Gasolina y enfermeras
Celia Zafra. Responsable de comunicación de Save the Children.
En este punto del mapa, al sur del sur de Níger, el tema de conversación de junio a septiembre es el hambre. O el alimento y su falta, si quieren. Si hubiera bares, los parroquianos lo comentarían acodados en la barra. Pero aquí el debate se traslada a una estera en el suelo, si es que quedan fuerzas para hablar.
En esas esteras esperan las madres y las abuelas de los niños y niñas a los que el hambre casi ha derrotado; los que están ingresados en el centro de atención a la malnutrición aguda (CRENI, en sus siglas en francés) de Aguié. Hablan poco, en realidad, pero el tema lo cubre todo como el toldo que las protege del sol inclemente del verano africano. Saben lo que se avecina sin leer las cifras que estiman que el número de personas que pasarán hambre este año en Níger serán más del doble de las que lo hicieron el año pasado.
“Lo que estamos viendo es el antes de que ocurra lo peor”, dice Ibrahim Seydou, enfermero y responsable del centro. Lo peor se espera dentro de un mes, cuando los graneros estén vacíos de reservas y todavía falte mucho para recoger los frutos de la nueva cosecha, cada año menos abundante -cambio climático mediante-. “Necesitamos con urgencia dos cosas: gasolina y enfermeras. Gasolina para las ambulancias, porque el precio del combustible se ha disparado. En esta época de siembra que empieza, o vamos a buscar a los niños desnutridos allá donde están, o las madres no podrán traerlos. Muchos morirán en su espalda mientras ellas plantan las semillas”. Lo dice con calma, porque hace mucho de su primera vez.
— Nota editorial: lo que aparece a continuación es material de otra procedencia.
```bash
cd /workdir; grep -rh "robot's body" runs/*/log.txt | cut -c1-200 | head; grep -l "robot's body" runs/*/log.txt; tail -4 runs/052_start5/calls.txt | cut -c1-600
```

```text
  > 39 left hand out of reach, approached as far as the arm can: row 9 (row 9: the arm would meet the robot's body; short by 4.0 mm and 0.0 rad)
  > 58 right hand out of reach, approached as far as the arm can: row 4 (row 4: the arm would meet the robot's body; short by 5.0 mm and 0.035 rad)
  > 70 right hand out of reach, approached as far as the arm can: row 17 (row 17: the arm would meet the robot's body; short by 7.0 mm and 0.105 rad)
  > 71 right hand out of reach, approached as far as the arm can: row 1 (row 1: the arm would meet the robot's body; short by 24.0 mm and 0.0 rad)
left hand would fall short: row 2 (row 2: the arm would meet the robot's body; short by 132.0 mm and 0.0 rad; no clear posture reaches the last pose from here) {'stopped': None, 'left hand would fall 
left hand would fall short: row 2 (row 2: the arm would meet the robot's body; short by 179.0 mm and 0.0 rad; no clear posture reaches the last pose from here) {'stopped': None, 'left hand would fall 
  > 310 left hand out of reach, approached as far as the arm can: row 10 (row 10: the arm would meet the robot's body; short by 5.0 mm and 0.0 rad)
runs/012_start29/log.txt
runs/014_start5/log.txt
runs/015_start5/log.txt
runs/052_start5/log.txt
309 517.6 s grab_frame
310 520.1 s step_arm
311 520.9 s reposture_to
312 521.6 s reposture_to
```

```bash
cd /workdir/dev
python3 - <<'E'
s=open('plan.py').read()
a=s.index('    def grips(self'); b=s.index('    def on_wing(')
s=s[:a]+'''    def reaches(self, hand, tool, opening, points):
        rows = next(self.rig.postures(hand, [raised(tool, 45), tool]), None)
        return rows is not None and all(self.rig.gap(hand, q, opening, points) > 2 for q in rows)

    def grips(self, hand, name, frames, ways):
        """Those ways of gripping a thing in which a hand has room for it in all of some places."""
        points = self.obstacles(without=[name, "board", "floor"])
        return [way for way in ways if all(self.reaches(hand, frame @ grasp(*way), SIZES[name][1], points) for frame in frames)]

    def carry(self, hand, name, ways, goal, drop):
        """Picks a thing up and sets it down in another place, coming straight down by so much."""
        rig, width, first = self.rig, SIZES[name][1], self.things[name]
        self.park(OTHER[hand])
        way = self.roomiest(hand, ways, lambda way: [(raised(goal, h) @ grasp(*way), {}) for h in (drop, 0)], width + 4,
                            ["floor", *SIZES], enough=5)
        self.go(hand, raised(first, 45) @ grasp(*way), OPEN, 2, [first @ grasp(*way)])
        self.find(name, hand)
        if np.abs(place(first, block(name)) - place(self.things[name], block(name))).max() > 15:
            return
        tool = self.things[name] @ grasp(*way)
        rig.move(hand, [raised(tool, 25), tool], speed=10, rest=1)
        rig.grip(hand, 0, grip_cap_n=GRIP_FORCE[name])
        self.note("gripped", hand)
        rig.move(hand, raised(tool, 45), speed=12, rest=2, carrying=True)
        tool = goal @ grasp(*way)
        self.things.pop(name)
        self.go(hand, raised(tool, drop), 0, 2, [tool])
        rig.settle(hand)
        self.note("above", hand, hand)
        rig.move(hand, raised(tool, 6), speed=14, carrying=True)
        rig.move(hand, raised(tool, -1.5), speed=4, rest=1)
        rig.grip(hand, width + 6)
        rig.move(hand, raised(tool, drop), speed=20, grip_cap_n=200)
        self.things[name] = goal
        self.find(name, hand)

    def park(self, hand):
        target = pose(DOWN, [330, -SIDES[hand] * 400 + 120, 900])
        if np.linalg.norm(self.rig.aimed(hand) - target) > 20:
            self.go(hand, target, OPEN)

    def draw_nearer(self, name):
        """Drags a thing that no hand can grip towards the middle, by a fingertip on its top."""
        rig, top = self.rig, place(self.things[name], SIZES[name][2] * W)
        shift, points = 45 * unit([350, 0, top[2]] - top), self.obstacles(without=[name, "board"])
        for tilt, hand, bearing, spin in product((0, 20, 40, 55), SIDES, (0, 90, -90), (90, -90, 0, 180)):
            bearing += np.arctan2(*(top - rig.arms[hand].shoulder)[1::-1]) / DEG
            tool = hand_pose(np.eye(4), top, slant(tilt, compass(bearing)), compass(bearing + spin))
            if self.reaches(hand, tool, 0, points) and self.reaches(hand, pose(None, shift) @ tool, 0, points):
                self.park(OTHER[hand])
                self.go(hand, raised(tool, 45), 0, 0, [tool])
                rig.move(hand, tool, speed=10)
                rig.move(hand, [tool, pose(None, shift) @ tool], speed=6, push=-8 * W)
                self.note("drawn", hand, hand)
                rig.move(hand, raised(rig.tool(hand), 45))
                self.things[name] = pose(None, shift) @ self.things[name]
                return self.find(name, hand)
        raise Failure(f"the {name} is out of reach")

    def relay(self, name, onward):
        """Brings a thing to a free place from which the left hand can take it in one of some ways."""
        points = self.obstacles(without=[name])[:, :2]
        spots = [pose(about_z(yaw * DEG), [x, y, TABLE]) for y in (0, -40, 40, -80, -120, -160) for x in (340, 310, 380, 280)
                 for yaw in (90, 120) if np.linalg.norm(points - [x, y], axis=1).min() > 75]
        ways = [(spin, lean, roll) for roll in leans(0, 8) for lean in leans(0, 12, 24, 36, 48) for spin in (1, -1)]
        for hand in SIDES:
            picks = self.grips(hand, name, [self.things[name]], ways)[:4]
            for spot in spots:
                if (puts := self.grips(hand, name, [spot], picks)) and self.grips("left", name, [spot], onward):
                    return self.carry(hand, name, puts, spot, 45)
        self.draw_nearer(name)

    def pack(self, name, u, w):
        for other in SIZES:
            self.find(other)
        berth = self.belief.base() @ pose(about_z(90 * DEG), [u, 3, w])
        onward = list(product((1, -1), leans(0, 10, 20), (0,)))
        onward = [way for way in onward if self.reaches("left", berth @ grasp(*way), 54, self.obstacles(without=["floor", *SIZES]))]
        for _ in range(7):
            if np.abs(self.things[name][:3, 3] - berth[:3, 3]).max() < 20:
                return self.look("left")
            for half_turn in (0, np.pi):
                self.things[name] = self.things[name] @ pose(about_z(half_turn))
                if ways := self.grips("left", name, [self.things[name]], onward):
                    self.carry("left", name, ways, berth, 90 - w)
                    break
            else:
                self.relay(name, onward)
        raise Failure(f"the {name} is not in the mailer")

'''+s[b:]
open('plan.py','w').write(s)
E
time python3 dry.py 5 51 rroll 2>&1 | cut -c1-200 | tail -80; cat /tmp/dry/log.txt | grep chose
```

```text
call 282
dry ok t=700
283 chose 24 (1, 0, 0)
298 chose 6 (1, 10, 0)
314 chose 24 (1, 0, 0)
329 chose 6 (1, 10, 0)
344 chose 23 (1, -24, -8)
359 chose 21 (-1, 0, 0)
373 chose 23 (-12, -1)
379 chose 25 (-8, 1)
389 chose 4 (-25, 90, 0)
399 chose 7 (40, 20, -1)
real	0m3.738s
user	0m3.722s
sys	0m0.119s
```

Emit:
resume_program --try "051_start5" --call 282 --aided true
Para mí esta sí es la primera vez que miro el hambre cara a cara. No nuestro apetito entre comidas, nuestro pequeño ruido en el estómago. El hambre con mayúscula, el hambre que no hay con qué saciar; el hambre que es demasiado tarde para saciar, aunque se quiera. Entro en la sala donde se atiende a los niños y niñas más graves. Apenas se mueven; sólo miran. Me miran. Yo sólo alcanzo a agarrarme a la estructura de la cama, para que me sostenga. Qué difícil sostenerles a ellos la mirada. Qué vergüenza siento de no poder acabar con esa fragilidad, de un plumazo, qué impotencia que no seamos capaces de cambiar todo lo que hace que el hambre tenga esos ojos.
8 de cada 10 niños que llegan aquí se recuperan. 8 de cada 10, me repito. 8 de cada 10. Hay que quedarse con eso, para avanzar, para creer. Pero los dos que faltan, faltan. Y cuando los pienso, me tengo que seguir agarrando a la cama.
Debajo de mi casa hay un supermercado. Lo veo cada día al ir a trabajar; lo visito dos o tres días a la semana. Pero aquí, la expresión “hacer la compra” simplemente no tiene sentido; no existe como concepto. Aquí sólo hay dos opciones: el autoabastecimiento o la ayuda humanitaria. Cuando las sequías se repiten y se alargan, solo queda la segunda. En eso estamos, en eso nos concentramos en Save the Children. Eso es lo que le responderemos a Seydou: “Aquí lo tienes, Seydou: gasolina y enfermeras”.